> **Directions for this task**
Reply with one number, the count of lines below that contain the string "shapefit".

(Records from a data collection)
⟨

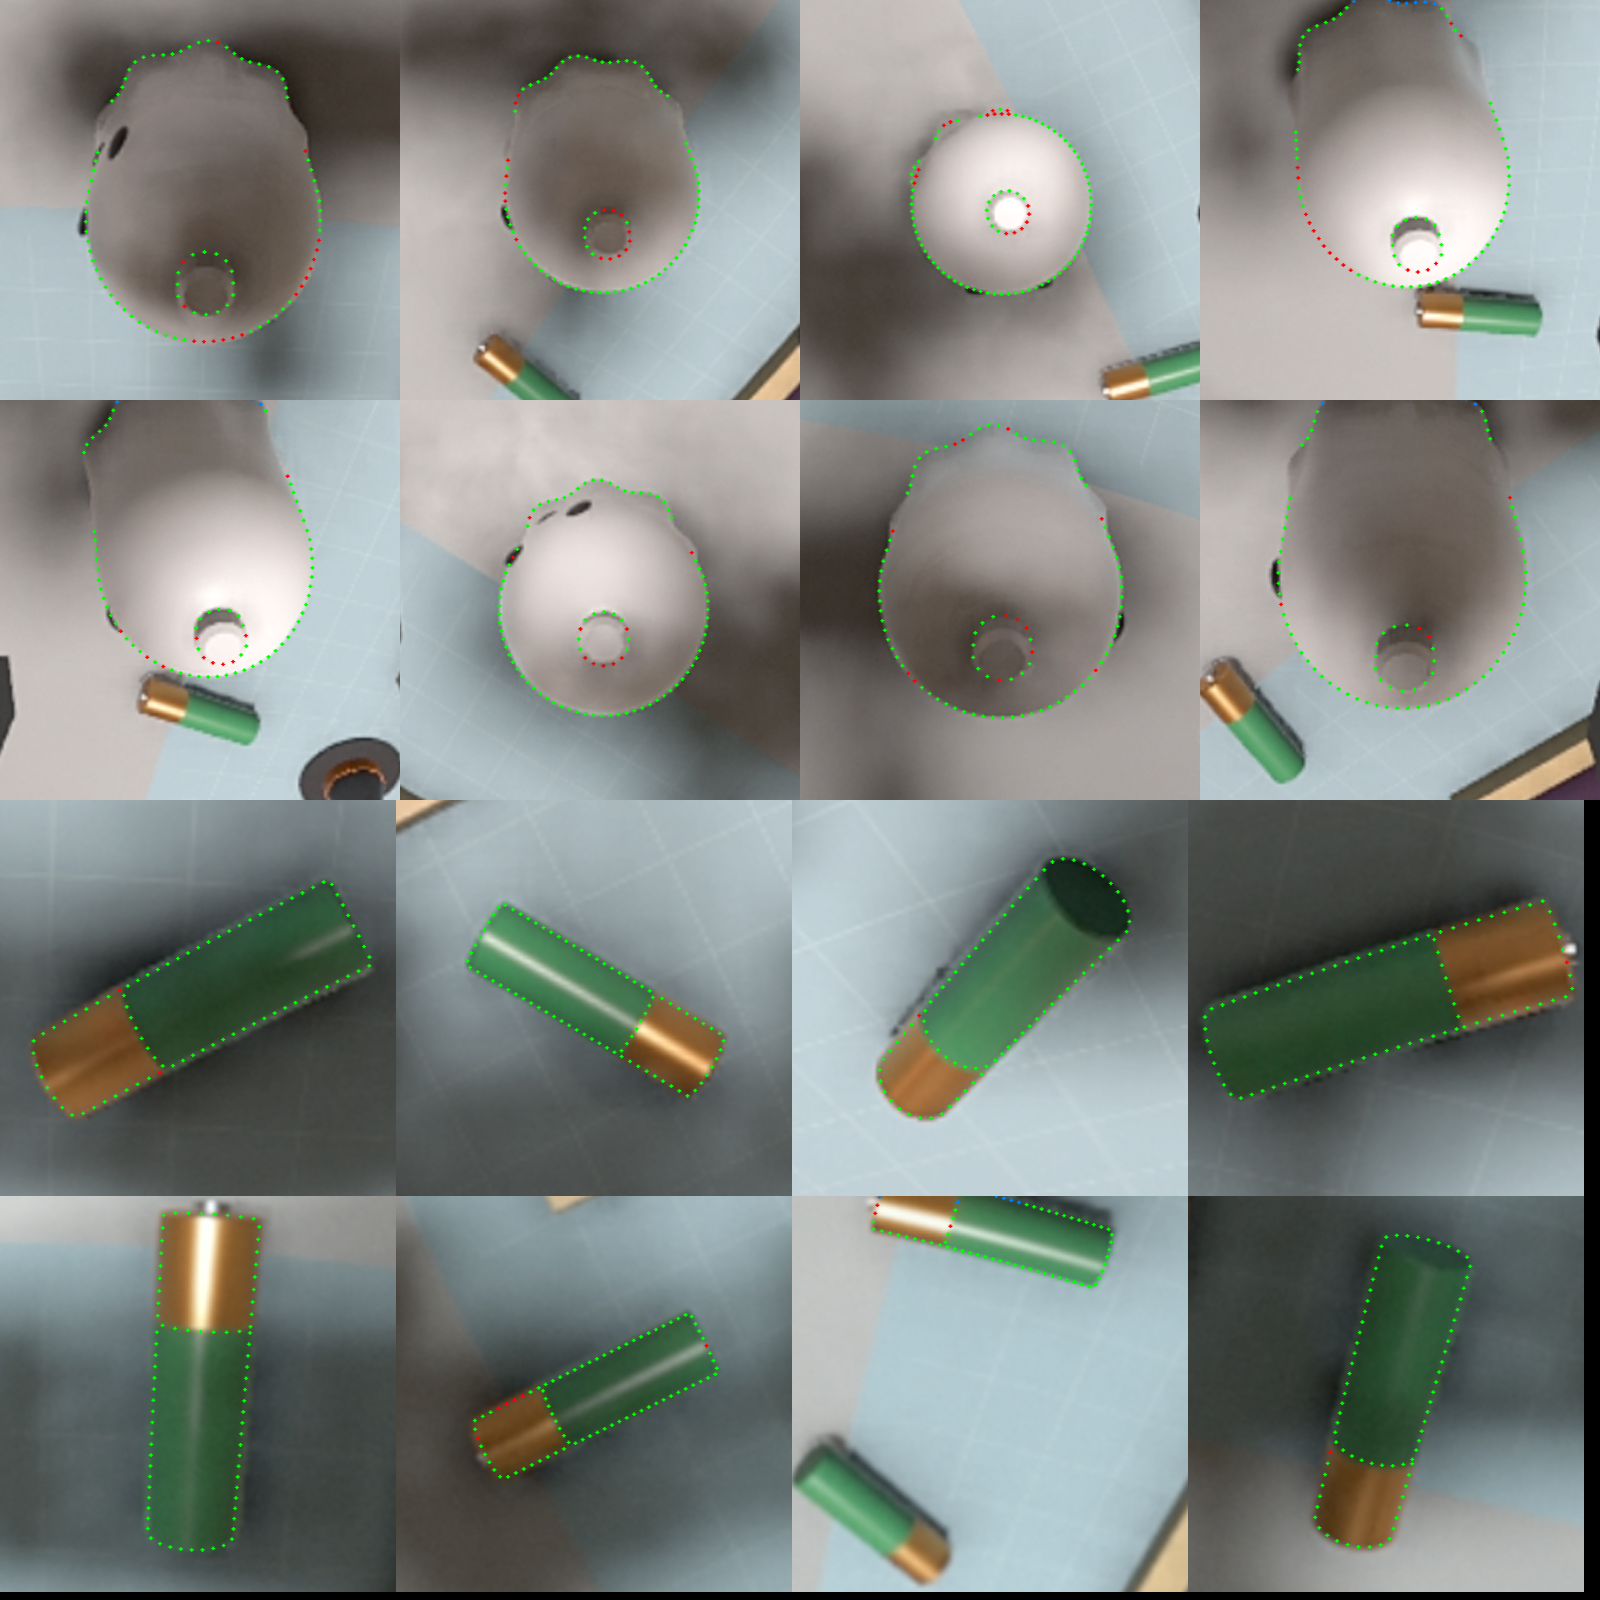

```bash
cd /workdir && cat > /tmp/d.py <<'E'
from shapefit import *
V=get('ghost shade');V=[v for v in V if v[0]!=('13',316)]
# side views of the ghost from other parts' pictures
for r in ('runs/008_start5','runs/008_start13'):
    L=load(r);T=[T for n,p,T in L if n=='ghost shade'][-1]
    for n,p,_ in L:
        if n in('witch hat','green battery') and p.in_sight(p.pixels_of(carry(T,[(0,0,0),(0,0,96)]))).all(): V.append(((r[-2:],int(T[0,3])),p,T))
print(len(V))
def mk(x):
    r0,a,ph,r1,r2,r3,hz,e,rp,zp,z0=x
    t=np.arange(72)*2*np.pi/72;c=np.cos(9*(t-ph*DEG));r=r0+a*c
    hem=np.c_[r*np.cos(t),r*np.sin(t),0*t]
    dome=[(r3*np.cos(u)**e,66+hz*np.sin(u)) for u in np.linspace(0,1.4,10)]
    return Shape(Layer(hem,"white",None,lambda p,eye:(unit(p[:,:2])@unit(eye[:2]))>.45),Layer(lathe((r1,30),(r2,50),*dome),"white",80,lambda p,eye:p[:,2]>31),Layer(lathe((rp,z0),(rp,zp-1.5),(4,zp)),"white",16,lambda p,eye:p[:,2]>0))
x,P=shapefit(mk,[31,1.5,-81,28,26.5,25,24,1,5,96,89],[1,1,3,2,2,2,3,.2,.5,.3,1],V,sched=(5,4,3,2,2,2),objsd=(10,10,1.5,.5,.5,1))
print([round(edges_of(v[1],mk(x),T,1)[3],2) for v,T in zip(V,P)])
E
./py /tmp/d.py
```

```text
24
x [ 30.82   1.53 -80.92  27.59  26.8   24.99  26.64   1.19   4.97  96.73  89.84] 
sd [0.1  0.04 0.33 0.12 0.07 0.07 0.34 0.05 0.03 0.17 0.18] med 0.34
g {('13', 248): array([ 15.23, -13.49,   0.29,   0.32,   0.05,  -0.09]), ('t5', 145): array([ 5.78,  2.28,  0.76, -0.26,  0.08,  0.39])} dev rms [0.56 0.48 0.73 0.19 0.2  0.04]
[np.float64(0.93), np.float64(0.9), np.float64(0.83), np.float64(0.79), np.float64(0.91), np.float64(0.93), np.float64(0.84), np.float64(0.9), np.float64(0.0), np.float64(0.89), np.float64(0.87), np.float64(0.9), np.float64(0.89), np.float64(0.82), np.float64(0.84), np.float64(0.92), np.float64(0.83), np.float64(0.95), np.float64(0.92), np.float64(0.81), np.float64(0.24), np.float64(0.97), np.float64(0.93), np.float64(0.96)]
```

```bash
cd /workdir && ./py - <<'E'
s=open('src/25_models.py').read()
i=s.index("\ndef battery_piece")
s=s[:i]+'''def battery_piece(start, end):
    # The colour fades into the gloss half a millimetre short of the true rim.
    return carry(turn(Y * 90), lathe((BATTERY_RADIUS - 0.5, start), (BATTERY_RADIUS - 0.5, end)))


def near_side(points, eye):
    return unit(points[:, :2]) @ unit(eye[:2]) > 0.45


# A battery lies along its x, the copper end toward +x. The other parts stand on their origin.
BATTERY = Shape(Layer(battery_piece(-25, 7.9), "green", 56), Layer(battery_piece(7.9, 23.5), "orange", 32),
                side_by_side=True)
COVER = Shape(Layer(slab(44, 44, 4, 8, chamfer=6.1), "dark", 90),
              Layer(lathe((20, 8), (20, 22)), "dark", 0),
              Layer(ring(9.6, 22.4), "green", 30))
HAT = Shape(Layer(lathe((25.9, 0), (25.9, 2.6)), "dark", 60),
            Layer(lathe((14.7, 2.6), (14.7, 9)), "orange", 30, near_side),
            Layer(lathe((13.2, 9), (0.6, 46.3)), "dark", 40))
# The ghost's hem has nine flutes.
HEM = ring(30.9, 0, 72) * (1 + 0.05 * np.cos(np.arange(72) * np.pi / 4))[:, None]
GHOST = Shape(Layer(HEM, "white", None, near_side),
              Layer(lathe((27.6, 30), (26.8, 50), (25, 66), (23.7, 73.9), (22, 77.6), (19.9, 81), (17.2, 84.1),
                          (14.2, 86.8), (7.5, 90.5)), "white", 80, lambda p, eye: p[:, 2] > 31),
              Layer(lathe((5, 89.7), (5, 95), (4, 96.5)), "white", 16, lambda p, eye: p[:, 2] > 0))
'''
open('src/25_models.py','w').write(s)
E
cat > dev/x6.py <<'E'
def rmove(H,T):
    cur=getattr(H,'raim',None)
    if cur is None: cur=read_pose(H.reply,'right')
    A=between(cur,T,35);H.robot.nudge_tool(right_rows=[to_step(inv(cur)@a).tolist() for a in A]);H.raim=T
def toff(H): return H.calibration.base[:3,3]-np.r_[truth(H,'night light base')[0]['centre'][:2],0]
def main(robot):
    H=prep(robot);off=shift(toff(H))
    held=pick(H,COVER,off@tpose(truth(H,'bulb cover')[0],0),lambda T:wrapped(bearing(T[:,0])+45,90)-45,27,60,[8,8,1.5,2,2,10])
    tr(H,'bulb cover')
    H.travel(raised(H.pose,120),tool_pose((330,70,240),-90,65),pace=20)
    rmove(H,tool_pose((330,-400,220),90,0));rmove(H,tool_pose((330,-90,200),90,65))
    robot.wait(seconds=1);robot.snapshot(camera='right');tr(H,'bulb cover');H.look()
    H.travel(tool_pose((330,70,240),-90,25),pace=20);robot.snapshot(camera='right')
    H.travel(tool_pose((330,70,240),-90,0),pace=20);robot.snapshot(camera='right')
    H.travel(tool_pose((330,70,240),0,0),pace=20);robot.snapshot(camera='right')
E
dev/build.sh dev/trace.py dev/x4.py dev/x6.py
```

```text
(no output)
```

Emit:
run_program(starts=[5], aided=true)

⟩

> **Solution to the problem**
2